Albatross flight inspires a new generation of drones

The albatross is one of the largest flying birds on Earth, with wings that stretch up to 11 feet across. It spends most of its life in the air, gliding over open ocean with barely a wingbeat. That’s not just impressive – it’s efficient. And now, researchers want to learn from it.

At the University of Cincinnati, scientists are trying to bring some of the albatross’s natural skill into modern drone technology.

With a grant from the Defense Advanced Research Projects Agency (DARPA), Professor Sameh Eisa is leading a project that could change how unmanned aerial vehicles (UAVs) handle long-distance flight.

The goal is simple: make drones fly longer and smarter using the same strategies that make the albatross a master of the skies.

How the albatross masters flight

Albatrosses don’t flap much. They soar. They use a technique called dynamic soaring, which lets them ride the wind to stay airborne for hours – or days – without using much energy.

Eisa and his team developed a new way to mimic this in drones. They call it a “natural extremum-seeking system.” The concept is based on how birds instinctively adjust their pitch, roll, and airspeed to find the most energy-efficient flight path.

To stay aloft, albatrosses tack into the wind like sailboats. They climb until they lose momentum, then dive, using gravity and wind to push forward. Just before touching the water, they turn again, repeating the cycle endlessly. All of it happens without flapping.

“They use it skillfully. That’s the only way they can sustain such long flights,” Eisa said. “GPS trackers show these birds can fly hundreds of miles a week. By the time they die, they’ve flown 20 times the distance between the Earth and the moon.”

Albatross instincts: Sensing the wind

Part of what makes the albatross so efficient isn’t just how it flies – it’s how it senses the environment. “Albatrosses literally have a nose for wind,” Eisa said.

They have sensitive nostrils that help them detect wind direction and speed. This helps them adjust their flight in real time, maximizing every rise and fall in the air. Eisa’s research shows that the birds manage to keep their total energy use stable throughout each dynamic soaring cycle.

In literature, the albatross has always been linked to the wind. Sailors once believed the bird was a sign of good weather.

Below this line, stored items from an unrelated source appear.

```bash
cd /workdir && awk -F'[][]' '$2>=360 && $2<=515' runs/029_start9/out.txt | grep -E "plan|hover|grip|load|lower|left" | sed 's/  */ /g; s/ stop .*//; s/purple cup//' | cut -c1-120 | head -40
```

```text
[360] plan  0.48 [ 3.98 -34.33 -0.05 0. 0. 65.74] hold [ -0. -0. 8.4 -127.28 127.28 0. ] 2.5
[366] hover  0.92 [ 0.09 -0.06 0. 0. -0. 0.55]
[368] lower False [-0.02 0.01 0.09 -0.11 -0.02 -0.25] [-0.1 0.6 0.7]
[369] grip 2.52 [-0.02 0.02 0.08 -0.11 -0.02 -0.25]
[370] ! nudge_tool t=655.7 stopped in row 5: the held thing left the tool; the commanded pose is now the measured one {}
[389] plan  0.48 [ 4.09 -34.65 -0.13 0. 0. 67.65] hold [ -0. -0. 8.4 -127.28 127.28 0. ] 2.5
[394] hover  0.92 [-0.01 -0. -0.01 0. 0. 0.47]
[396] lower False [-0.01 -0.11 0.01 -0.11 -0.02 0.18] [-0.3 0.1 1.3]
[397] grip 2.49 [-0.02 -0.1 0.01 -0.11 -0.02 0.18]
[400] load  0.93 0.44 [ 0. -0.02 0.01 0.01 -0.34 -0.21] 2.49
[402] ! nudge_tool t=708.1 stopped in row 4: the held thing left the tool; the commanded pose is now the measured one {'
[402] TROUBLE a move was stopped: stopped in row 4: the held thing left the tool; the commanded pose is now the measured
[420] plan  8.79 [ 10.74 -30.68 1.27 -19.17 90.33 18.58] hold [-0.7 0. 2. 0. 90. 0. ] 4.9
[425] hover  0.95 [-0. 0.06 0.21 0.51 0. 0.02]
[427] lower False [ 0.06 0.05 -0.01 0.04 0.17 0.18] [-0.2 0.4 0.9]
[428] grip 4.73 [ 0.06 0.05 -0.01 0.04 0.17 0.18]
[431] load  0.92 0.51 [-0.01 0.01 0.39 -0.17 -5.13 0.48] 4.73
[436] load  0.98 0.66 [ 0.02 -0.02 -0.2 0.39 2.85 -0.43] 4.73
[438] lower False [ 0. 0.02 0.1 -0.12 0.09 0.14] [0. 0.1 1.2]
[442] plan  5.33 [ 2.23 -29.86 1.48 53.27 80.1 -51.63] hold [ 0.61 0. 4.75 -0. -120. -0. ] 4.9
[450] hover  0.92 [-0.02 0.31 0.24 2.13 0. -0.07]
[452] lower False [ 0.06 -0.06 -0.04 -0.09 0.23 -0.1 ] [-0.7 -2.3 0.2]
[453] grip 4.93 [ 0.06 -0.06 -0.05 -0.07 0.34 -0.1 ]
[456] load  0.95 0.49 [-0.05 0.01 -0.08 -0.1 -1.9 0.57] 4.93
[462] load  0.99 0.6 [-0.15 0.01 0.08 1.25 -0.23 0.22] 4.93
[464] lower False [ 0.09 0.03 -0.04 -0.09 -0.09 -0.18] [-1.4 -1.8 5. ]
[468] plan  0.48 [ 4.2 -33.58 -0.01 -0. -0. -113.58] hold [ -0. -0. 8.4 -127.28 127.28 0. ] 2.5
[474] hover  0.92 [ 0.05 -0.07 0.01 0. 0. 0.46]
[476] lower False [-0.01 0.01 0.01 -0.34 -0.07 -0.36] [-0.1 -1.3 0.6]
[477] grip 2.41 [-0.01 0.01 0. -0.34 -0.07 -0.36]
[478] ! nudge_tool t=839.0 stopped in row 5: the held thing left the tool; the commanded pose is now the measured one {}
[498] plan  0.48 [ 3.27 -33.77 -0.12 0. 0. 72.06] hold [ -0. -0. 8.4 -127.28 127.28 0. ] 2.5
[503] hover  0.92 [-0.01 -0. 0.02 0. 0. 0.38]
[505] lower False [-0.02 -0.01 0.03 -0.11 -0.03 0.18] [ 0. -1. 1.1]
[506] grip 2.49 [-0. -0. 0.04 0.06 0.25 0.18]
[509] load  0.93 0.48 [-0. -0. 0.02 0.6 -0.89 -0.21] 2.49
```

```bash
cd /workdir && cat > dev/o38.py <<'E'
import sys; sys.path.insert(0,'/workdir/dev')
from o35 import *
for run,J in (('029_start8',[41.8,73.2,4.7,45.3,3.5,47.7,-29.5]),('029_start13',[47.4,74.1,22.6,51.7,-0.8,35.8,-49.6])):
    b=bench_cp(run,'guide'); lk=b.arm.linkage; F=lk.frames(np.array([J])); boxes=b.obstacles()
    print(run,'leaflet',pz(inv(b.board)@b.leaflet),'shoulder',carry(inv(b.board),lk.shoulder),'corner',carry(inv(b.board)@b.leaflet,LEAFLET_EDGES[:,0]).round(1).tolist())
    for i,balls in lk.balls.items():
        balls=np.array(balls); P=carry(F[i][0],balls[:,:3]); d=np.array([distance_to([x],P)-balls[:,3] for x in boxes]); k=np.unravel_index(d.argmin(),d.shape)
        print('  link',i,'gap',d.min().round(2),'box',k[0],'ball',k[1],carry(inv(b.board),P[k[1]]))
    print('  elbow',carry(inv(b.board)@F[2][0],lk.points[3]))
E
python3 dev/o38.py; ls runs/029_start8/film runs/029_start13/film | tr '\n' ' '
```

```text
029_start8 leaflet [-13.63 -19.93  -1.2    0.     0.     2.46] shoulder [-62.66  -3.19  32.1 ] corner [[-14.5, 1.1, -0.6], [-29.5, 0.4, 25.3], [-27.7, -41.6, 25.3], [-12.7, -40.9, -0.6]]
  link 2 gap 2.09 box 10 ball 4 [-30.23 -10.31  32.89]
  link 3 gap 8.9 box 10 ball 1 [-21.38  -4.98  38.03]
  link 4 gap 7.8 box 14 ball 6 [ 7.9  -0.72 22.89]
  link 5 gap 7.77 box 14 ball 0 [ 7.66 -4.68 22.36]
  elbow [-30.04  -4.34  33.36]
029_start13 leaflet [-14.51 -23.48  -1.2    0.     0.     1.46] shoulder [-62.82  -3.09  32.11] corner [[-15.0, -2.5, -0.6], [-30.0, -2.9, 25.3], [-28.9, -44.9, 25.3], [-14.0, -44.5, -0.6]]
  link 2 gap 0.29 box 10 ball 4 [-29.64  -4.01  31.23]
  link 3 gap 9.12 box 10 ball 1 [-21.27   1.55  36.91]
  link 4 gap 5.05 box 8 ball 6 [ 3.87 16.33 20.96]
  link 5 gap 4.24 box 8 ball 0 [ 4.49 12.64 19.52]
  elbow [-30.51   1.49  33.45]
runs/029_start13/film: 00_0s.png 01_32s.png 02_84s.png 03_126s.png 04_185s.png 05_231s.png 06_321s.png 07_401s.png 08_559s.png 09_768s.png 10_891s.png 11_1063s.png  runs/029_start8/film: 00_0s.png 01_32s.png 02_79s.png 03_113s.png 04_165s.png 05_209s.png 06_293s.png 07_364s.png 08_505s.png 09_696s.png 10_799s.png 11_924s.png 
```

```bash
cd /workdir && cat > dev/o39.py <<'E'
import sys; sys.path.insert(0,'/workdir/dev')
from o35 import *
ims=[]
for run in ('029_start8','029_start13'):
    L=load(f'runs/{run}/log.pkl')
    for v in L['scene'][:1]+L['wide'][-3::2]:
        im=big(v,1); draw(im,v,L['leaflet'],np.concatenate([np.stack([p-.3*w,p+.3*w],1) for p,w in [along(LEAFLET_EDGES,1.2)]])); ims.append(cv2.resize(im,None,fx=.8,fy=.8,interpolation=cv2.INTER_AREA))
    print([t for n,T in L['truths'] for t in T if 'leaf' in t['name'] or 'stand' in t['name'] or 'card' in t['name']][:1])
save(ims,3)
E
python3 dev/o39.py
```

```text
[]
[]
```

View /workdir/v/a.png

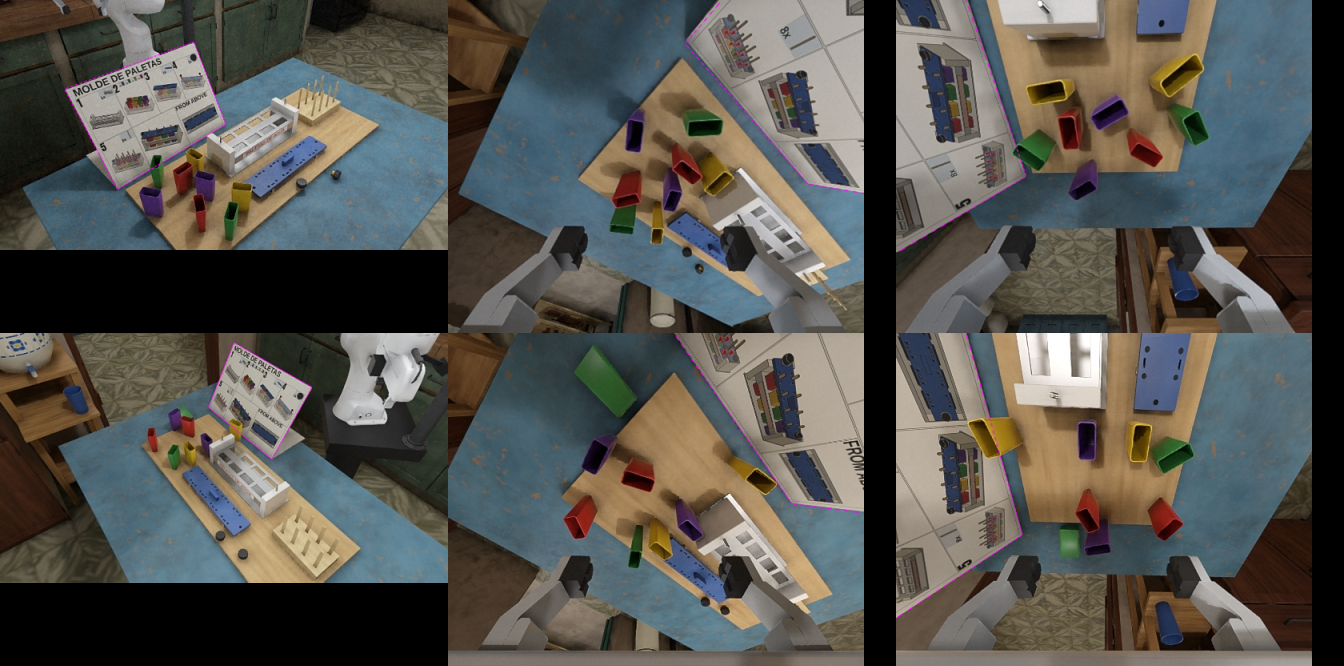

In The Rime of the Ancient Mariner, killing an albatross was blamed for a ship’s cursed, windless voyage. Now, science is proving just how vital this bird is to mastering flight.

“They are solving an optimization problem that is unbelievably complicated,” Eisa said. “They make it look natural and easy.”

Drones that mimic albatross flight

According to Eisa, simulating what the albatross does is not easy. Even powerful computers struggle with the calculations.

“A few seconds of data can take 100 seconds to generate. And albatrosses are doing it in real time with a high level of accuracy,” he said. “It seems implausible.”

For drones to match that, they’ll need to read the wind and adjust constantly. That means measuring changes in both speed and direction and altering their flight path accordingly – all without human help.

“If we can get closer to how the albatross does it, we can be more efficient,” Eisa said.

Turning wind into an advantage

The project, named Albatross, brings together UC students, weather experts, industry engineers, and researchers at the Massachusetts Institute of Technology.

Traditionally, drones have struggled in windy conditions. This team wants to flip that. They believe wind can become an asset, not a problem.

Using Eisa’s new model of dynamic soaring, they’re building flight control systems that help drones ride the wind the way birds do. The designs will be tested with UC’s DARPA industry partners to measure how much energy can be saved.

The project isn’t just about drones. It could also help scientists better understand how albatrosses do what they do.

“If we can fly more efficiently like birds, we’ll have a brighter future for unmanned aerial systems,” Eisa said.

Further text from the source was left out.